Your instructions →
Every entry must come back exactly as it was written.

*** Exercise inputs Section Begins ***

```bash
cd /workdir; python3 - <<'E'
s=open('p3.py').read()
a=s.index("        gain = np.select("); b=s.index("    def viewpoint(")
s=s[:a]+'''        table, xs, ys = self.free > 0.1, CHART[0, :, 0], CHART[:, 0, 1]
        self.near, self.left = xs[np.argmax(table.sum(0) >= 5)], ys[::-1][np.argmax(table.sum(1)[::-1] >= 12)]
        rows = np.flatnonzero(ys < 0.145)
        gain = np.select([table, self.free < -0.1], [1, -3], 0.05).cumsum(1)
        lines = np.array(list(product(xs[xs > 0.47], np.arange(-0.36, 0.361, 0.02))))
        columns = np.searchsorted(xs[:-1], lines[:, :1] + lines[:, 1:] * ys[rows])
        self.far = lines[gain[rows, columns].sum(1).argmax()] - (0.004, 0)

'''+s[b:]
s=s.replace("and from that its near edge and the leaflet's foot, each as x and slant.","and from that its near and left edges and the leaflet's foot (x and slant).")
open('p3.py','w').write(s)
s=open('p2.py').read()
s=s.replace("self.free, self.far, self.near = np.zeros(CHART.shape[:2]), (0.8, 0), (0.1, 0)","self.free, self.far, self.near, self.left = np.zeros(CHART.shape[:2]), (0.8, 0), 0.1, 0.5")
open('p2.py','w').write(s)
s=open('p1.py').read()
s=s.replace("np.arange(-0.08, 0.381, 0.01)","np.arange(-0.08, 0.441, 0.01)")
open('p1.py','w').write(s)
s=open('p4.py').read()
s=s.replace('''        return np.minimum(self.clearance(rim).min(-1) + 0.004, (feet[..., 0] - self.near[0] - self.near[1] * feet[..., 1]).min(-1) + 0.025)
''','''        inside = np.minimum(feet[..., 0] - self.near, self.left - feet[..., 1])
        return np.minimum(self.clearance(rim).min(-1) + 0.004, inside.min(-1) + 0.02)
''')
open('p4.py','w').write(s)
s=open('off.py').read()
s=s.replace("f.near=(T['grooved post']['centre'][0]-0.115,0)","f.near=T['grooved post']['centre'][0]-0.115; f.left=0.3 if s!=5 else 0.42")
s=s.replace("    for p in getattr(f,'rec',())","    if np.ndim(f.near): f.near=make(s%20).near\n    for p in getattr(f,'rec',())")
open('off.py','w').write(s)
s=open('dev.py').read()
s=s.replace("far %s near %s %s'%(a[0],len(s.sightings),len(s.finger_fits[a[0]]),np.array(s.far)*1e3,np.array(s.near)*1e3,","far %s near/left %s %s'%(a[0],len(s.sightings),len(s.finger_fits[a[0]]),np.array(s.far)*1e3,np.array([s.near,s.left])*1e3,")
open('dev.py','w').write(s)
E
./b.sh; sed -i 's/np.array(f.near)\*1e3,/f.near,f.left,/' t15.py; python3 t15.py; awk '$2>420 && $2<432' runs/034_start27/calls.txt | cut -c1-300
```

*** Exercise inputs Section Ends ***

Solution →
```bash
cd /workdir; python3 - <<'E'
s=open('p3.py').read()
a=s.index("        gain = np.select("); b=s.index("    def viewpoint(")
s=s[:a]+'''        table, xs, ys = self.free > 0.1, CHART[0, :, 0], CHART[:, 0, 1]
        self.near, self.left = xs[np.argmax(table.sum(0) >= 5)], ys[::-1][np.argmax(table.sum(1)[::-1] >= 12)]
        rows = np.flatnonzero(ys < 0.145)
        gain = np.select([table, self.free < -0.1], [1, -3], 0.05).cumsum(1)
        lines = np.array(list(product(xs[xs > 0.47], np.arange(-0.36, 0.361, 0.02))))
        columns = np.searchsorted(xs[:-1], lines[:, :1] + lines[:, 1:] * ys[rows])
        self.far = lines[gain[rows, columns].sum(1).argmax()] - (0.004, 0)

'''+s[b:]
s=s.replace("and from that its near edge and the leaflet's foot, each as x and slant.","and from that its near and left edges and the leaflet's foot (x and slant).")
open('p3.py','w').write(s)
s=open('p2.py').read()
s=s.replace("self.free, self.far, self.near = np.zeros(CHART.shape[:2]), (0.8, 0), (0.1, 0)","self.free, self.far, self.near, self.left = np.zeros(CHART.shape[:2]), (0.8, 0), 0.1, 0.5")
open('p2.py','w').write(s)
s=open('p1.py').read()
s=s.replace("np.arange(-0.08, 0.381, 0.01)","np.arange(-0.08, 0.441, 0.01)")
open('p1.py','w').write(s)
s=open('p4.py').read()
s=s.replace('''        return np.minimum(self.clearance(rim).min(-1) + 0.004, (feet[..., 0] - self.near[0] - self.near[1] * feet[..., 1]).min(-1) + 0.025)
''','''        inside = np.minimum(feet[..., 0] - self.near, self.left - feet[..., 1])
        return np.minimum(self.clearance(rim).min(-1) + 0.004, inside.min(-1) + 0.02)
''')
open('p4.py','w').write(s)
s=open('off.py').read()
s=s.replace("f.near=(T['grooved post']['centre'][0]-0.115,0)","f.near=T['grooved post']['centre'][0]-0.115; f.left=0.3 if s!=5 else 0.42")
s=s.replace("    for p in getattr(f,'rec',())","    if np.ndim(f.near): f.near=make(s%20).near\n    for p in getattr(f,'rec',())")
open('off.py','w').write(s)
s=open('dev.py').read()
s=s.replace("far %s near %s %s'%(a[0],len(s.sightings),len(s.finger_fits[a[0]]),np.array(s.far)*1e3,np.array(s.near)*1e3,","far %s near/left %s %s'%(a[0],len(s.sightings),len(s.finger_fits[a[0]]),np.array(s.far)*1e3,np.array([s.near,s.left])*1e3,")
open('dev.py','w').write(s)
E
./b.sh; sed -i 's/np.array(f.near)\*1e3,/f.near,f.left,/' t15.py; python3 t15.py; awk '$2>420 && $2<432' runs/034_start27/calls.txt | cut -c1-300
```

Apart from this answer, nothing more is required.